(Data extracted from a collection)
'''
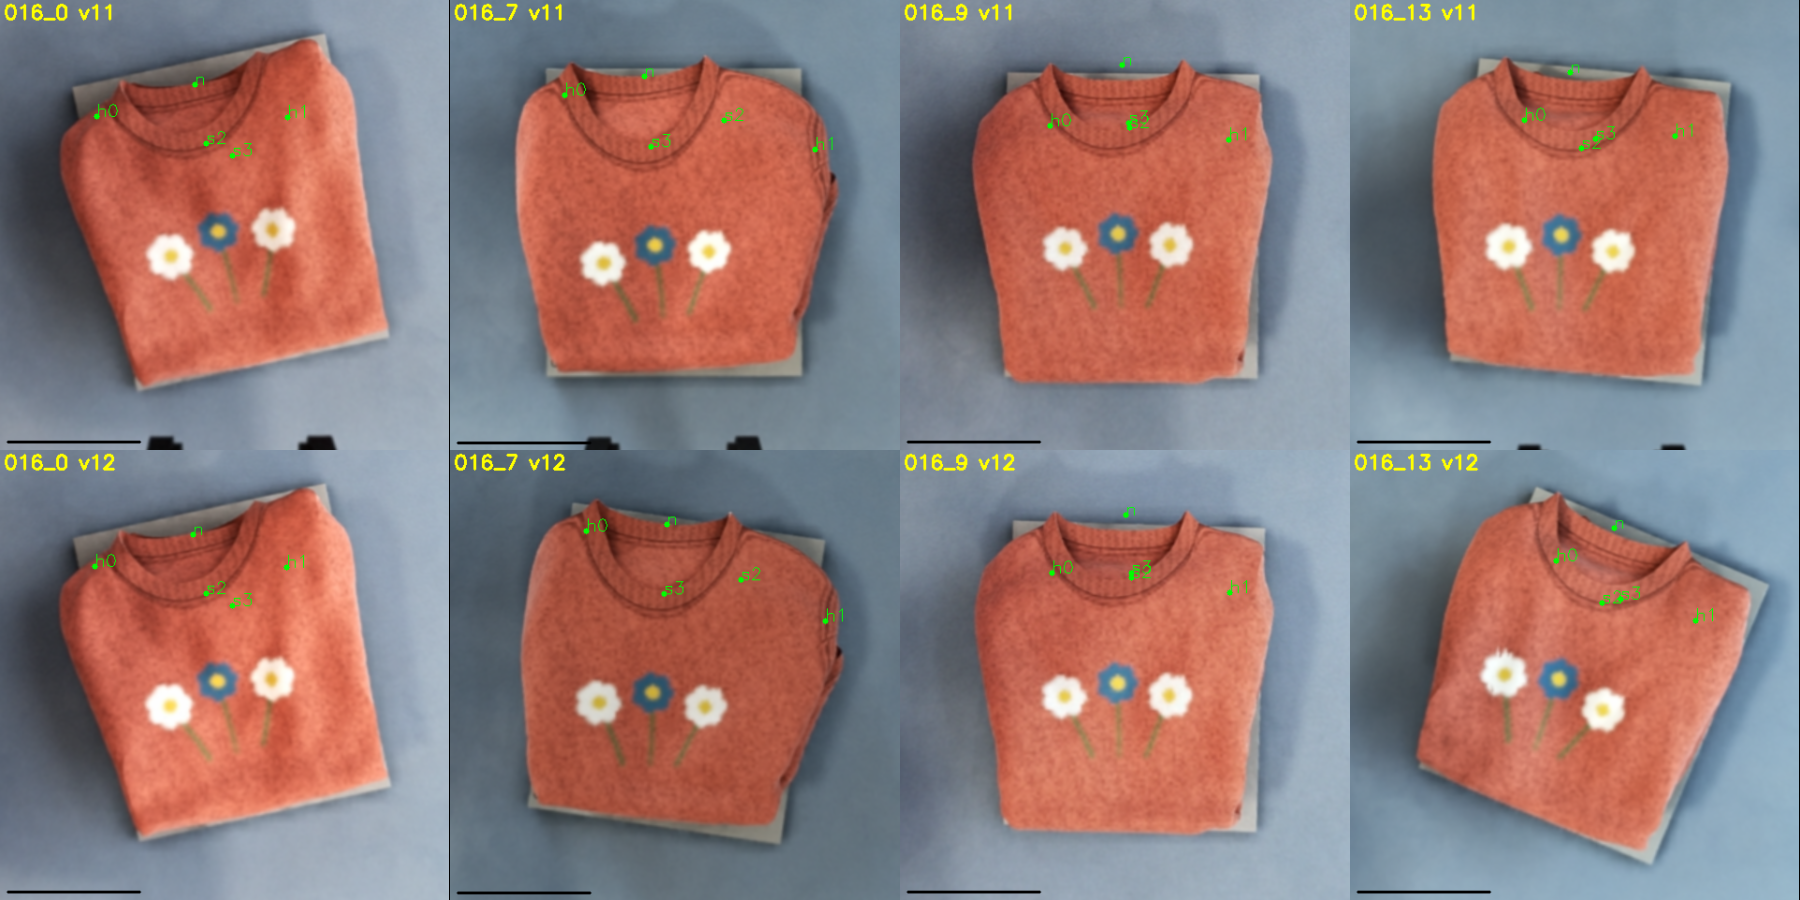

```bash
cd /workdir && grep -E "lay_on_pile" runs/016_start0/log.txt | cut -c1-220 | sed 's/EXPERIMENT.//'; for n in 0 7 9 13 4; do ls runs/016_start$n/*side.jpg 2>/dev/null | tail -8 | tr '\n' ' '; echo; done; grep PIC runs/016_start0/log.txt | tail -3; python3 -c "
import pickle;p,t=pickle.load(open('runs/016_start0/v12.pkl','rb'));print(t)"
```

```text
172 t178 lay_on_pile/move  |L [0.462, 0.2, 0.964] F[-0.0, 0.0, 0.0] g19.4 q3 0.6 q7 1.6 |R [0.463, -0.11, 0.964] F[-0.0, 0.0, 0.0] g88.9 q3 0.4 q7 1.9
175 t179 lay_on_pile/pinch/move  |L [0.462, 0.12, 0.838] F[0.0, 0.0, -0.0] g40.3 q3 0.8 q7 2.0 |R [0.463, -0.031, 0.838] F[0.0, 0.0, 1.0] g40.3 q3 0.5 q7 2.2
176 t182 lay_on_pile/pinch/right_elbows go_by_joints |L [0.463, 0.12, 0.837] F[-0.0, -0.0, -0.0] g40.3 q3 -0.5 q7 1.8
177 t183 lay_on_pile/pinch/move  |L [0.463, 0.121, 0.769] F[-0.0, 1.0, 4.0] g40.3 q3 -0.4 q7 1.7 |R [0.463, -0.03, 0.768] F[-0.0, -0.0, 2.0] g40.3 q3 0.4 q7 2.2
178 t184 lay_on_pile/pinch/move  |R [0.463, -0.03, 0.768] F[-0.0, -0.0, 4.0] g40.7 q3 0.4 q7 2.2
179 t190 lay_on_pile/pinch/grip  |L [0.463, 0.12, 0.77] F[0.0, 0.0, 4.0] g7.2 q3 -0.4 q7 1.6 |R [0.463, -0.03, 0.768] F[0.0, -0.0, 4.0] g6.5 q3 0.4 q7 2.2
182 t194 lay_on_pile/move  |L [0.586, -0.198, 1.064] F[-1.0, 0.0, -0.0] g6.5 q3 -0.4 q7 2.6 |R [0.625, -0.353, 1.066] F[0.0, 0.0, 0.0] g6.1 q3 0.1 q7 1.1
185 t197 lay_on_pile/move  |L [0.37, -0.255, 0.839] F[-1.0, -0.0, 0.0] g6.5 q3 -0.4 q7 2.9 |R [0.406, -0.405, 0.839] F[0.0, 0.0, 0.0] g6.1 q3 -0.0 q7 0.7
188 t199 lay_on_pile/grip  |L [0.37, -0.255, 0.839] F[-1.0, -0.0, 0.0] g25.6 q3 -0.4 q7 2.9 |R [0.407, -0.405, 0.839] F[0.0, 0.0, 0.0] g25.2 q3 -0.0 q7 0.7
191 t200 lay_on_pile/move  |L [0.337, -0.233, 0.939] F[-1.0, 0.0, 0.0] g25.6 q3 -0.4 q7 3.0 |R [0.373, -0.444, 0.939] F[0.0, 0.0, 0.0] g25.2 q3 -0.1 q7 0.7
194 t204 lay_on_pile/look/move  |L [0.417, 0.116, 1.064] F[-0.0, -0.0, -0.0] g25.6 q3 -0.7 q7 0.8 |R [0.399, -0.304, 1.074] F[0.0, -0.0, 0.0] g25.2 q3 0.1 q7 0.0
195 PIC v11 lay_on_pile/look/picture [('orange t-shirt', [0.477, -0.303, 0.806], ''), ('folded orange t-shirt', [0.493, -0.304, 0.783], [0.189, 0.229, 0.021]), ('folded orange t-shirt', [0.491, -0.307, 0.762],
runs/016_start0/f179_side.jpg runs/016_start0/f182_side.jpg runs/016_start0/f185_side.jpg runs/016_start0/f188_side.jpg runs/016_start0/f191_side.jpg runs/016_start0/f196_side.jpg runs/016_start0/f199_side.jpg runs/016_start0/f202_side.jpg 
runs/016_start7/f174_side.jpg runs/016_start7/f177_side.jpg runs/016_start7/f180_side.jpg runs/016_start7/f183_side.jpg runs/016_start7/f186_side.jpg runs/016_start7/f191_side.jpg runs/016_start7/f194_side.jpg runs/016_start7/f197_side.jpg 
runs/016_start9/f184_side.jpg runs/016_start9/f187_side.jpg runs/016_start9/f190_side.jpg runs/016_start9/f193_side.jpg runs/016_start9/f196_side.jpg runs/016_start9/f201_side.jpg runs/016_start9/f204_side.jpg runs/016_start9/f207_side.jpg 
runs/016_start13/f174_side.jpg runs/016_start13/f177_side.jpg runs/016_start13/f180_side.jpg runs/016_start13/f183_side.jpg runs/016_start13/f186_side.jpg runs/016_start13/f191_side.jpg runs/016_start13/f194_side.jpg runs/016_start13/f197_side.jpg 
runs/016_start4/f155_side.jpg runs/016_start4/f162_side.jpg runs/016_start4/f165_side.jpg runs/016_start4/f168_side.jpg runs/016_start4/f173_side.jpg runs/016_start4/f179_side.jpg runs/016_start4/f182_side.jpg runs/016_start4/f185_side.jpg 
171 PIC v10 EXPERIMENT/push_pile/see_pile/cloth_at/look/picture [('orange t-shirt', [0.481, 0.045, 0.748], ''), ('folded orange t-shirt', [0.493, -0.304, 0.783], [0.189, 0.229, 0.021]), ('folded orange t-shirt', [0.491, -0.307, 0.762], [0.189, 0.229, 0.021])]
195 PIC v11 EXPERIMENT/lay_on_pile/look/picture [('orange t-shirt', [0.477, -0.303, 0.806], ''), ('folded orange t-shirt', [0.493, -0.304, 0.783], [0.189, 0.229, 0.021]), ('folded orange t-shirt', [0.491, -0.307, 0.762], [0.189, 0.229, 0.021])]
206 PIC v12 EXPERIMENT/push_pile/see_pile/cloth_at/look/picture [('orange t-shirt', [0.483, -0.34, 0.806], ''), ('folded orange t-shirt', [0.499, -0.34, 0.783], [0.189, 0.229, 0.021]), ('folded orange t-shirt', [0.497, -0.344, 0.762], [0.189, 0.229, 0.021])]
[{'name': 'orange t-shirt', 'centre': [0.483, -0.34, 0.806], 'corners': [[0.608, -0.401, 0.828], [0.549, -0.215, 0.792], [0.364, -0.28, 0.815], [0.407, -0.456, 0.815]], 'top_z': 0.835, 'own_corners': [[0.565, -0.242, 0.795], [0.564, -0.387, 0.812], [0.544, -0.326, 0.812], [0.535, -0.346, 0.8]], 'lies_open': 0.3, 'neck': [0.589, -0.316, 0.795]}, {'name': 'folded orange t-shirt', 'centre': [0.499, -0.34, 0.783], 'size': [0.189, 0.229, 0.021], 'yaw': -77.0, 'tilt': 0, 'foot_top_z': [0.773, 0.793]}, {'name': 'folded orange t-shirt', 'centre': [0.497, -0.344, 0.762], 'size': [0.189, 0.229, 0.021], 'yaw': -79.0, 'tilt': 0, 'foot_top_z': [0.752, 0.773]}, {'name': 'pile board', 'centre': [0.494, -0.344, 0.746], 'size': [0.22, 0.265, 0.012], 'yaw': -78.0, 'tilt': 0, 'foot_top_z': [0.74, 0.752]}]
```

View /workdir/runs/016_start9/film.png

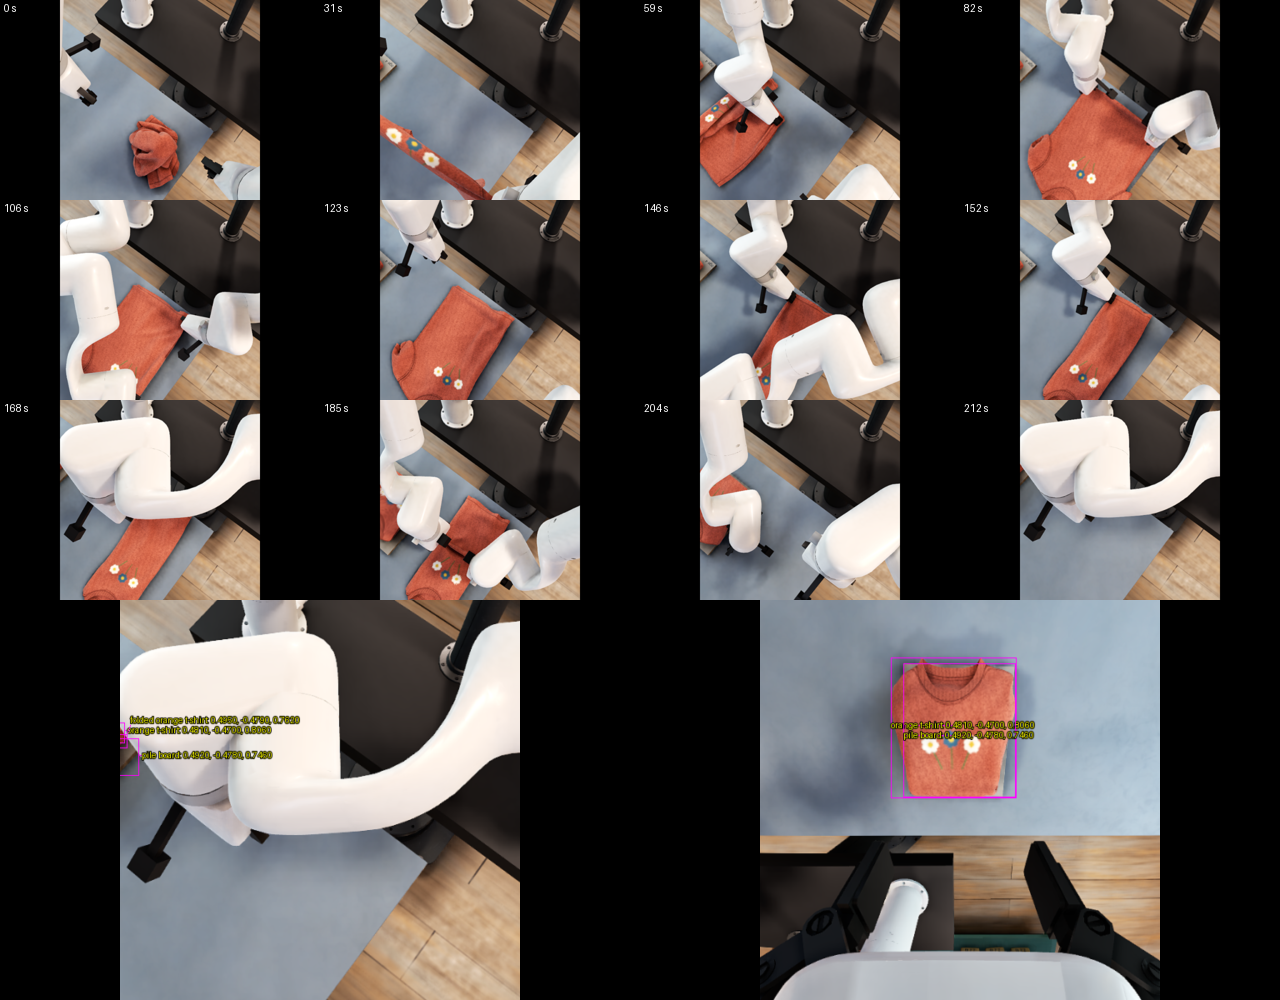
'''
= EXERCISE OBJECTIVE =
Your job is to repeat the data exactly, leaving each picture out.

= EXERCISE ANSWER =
```bash
cd /workdir && grep -E "lay_on_pile" runs/016_start0/log.txt | cut -c1-220 | sed 's/EXPERIMENT.//'; for n in 0 7 9 13 4; do ls runs/016_start$n/*side.jpg 2>/dev/null | tail -8 | tr '\n' ' '; echo; done; grep PIC runs/016_start0/log.txt | tail -3; python3 -c "
import pickle;p,t=pickle.load(open('runs/016_start0/v12.pkl','rb'));print(t)"
```

```text
172 t178 lay_on_pile/move  |L [0.462, 0.2, 0.964] F[-0.0, 0.0, 0.0] g19.4 q3 0.6 q7 1.6 |R [0.463, -0.11, 0.964] F[-0.0, 0.0, 0.0] g88.9 q3 0.4 q7 1.9
175 t179 lay_on_pile/pinch/move  |L [0.462, 0.12, 0.838] F[0.0, 0.0, -0.0] g40.3 q3 0.8 q7 2.0 |R [0.463, -0.031, 0.838] F[0.0, 0.0, 1.0] g40.3 q3 0.5 q7 2.2
176 t182 lay_on_pile/pinch/right_elbows go_by_joints |L [0.463, 0.12, 0.837] F[-0.0, -0.0, -0.0] g40.3 q3 -0.5 q7 1.8
177 t183 lay_on_pile/pinch/move  |L [0.463, 0.121, 0.769] F[-0.0, 1.0, 4.0] g40.3 q3 -0.4 q7 1.7 |R [0.463, -0.03, 0.768] F[-0.0, -0.0, 2.0] g40.3 q3 0.4 q7 2.2
178 t184 lay_on_pile/pinch/move  |R [0.463, -0.03, 0.768] F[-0.0, -0.0, 4.0] g40.7 q3 0.4 q7 2.2
179 t190 lay_on_pile/pinch/grip  |L [0.463, 0.12, 0.77] F[0.0, 0.0, 4.0] g7.2 q3 -0.4 q7 1.6 |R [0.463, -0.03, 0.768] F[0.0, -0.0, 4.0] g6.5 q3 0.4 q7 2.2
182 t194 lay_on_pile/move  |L [0.586, -0.198, 1.064] F[-1.0, 0.0, -0.0] g6.5 q3 -0.4 q7 2.6 |R [0.625, -0.353, 1.066] F[0.0, 0.0, 0.0] g6.1 q3 0.1 q7 1.1
185 t197 lay_on_pile/move  |L [0.37, -0.255, 0.839] F[-1.0, -0.0, 0.0] g6.5 q3 -0.4 q7 2.9 |R [0.406, -0.405, 0.839] F[0.0, 0.0, 0.0] g6.1 q3 -0.0 q7 0.7
188 t199 lay_on_pile/grip  |L [0.37, -0.255, 0.839] F[-1.0, -0.0, 0.0] g25.6 q3 -0.4 q7 2.9 |R [0.407, -0.405, 0.839] F[0.0, 0.0, 0.0] g25.2 q3 -0.0 q7 0.7
191 t200 lay_on_pile/move  |L [0.337, -0.233, 0.939] F[-1.0, 0.0, 0.0] g25.6 q3 -0.4 q7 3.0 |R [0.373, -0.444, 0.939] F[0.0, 0.0, 0.0] g25.2 q3 -0.1 q7 0.7
194 t204 lay_on_pile/look/move  |L [0.417, 0.116, 1.064] F[-0.0, -0.0, -0.0] g25.6 q3 -0.7 q7 0.8 |R [0.399, -0.304, 1.074] F[0.0, -0.0, 0.0] g25.2 q3 0.1 q7 0.0
195 PIC v11 lay_on_pile/look/picture [('orange t-shirt', [0.477, -0.303, 0.806], ''), ('folded orange t-shirt', [0.493, -0.304, 0.783], [0.189, 0.229, 0.021]), ('folded orange t-shirt', [0.491, -0.307, 0.762],
runs/016_start0/f179_side.jpg runs/016_start0/f182_side.jpg runs/016_start0/f185_side.jpg runs/016_start0/f188_side.jpg runs/016_start0/f191_side.jpg runs/016_start0/f196_side.jpg runs/016_start0/f199_side.jpg runs/016_start0/f202_side.jpg 
runs/016_start7/f174_side.jpg runs/016_start7/f177_side.jpg runs/016_start7/f180_side.jpg runs/016_start7/f183_side.jpg runs/016_start7/f186_side.jpg runs/016_start7/f191_side.jpg runs/016_start7/f194_side.jpg runs/016_start7/f197_side.jpg 
runs/016_start9/f184_side.jpg runs/016_start9/f187_side.jpg runs/016_start9/f190_side.jpg runs/016_start9/f193_side.jpg runs/016_start9/f196_side.jpg runs/016_start9/f201_side.jpg runs/016_start9/f204_side.jpg runs/016_start9/f207_side.jpg 
runs/016_start13/f174_side.jpg runs/016_start13/f177_side.jpg runs/016_start13/f180_side.jpg runs/016_start13/f183_side.jpg runs/016_start13/f186_side.jpg runs/016_start13/f191_side.jpg runs/016_start13/f194_side.jpg runs/016_start13/f197_side.jpg 
runs/016_start4/f155_side.jpg runs/016_start4/f162_side.jpg runs/016_start4/f165_side.jpg runs/016_start4/f168_side.jpg runs/016_start4/f173_side.jpg runs/016_start4/f179_side.jpg runs/016_start4/f182_side.jpg runs/016_start4/f185_side.jpg 
171 PIC v10 EXPERIMENT/push_pile/see_pile/cloth_at/look/picture [('orange t-shirt', [0.481, 0.045, 0.748], ''), ('folded orange t-shirt', [0.493, -0.304, 0.783], [0.189, 0.229, 0.021]), ('folded orange t-shirt', [0.491, -0.307, 0.762], [0.189, 0.229, 0.021])]
195 PIC v11 EXPERIMENT/lay_on_pile/look/picture [('orange t-shirt', [0.477, -0.303, 0.806], ''), ('folded orange t-shirt', [0.493, -0.304, 0.783], [0.189, 0.229, 0.021]), ('folded orange t-shirt', [0.491, -0.307, 0.762], [0.189, 0.229, 0.021])]
206 PIC v12 EXPERIMENT/push_pile/see_pile/cloth_at/look/picture [('orange t-shirt', [0.483, -0.34, 0.806], ''), ('folded orange t-shirt', [0.499, -0.34, 0.783], [0.189, 0.229, 0.021]), ('folded orange t-shirt', [0.497, -0.344, 0.762], [0.189, 0.229, 0.021])]
[{'name': 'orange t-shirt', 'centre': [0.483, -0.34, 0.806], 'corners': [[0.608, -0.401, 0.828], [0.549, -0.215, 0.792], [0.364, -0.28, 0.815], [0.407, -0.456, 0.815]], 'top_z': 0.835, 'own_corners': [[0.565, -0.242, 0.795], [0.564, -0.387, 0.812], [0.544, -0.326, 0.812], [0.535, -0.346, 0.8]], 'lies_open': 0.3, 'neck': [0.589, -0.316, 0.795]}, {'name': 'folded orange t-shirt', 'centre': [0.499, -0.34, 0.783], 'size': [0.189, 0.229, 0.021], 'yaw': -77.0, 'tilt': 0, 'foot_top_z': [0.773, 0.793]}, {'name': 'folded orange t-shirt', 'centre': [0.497, -0.344, 0.762], 'size': [0.189, 0.229, 0.021], 'yaw': -79.0, 'tilt': 0, 'foot_top_z': [0.752, 0.773]}, {'name': 'pile board', 'centre': [0.494, -0.344, 0.746], 'size': [0.22, 0.265, 0.012], 'yaw': -78.0, 'tilt': 0, 'foot_top_z': [0.74, 0.752]}]
```

View /workdir/runs/016_start9/film.png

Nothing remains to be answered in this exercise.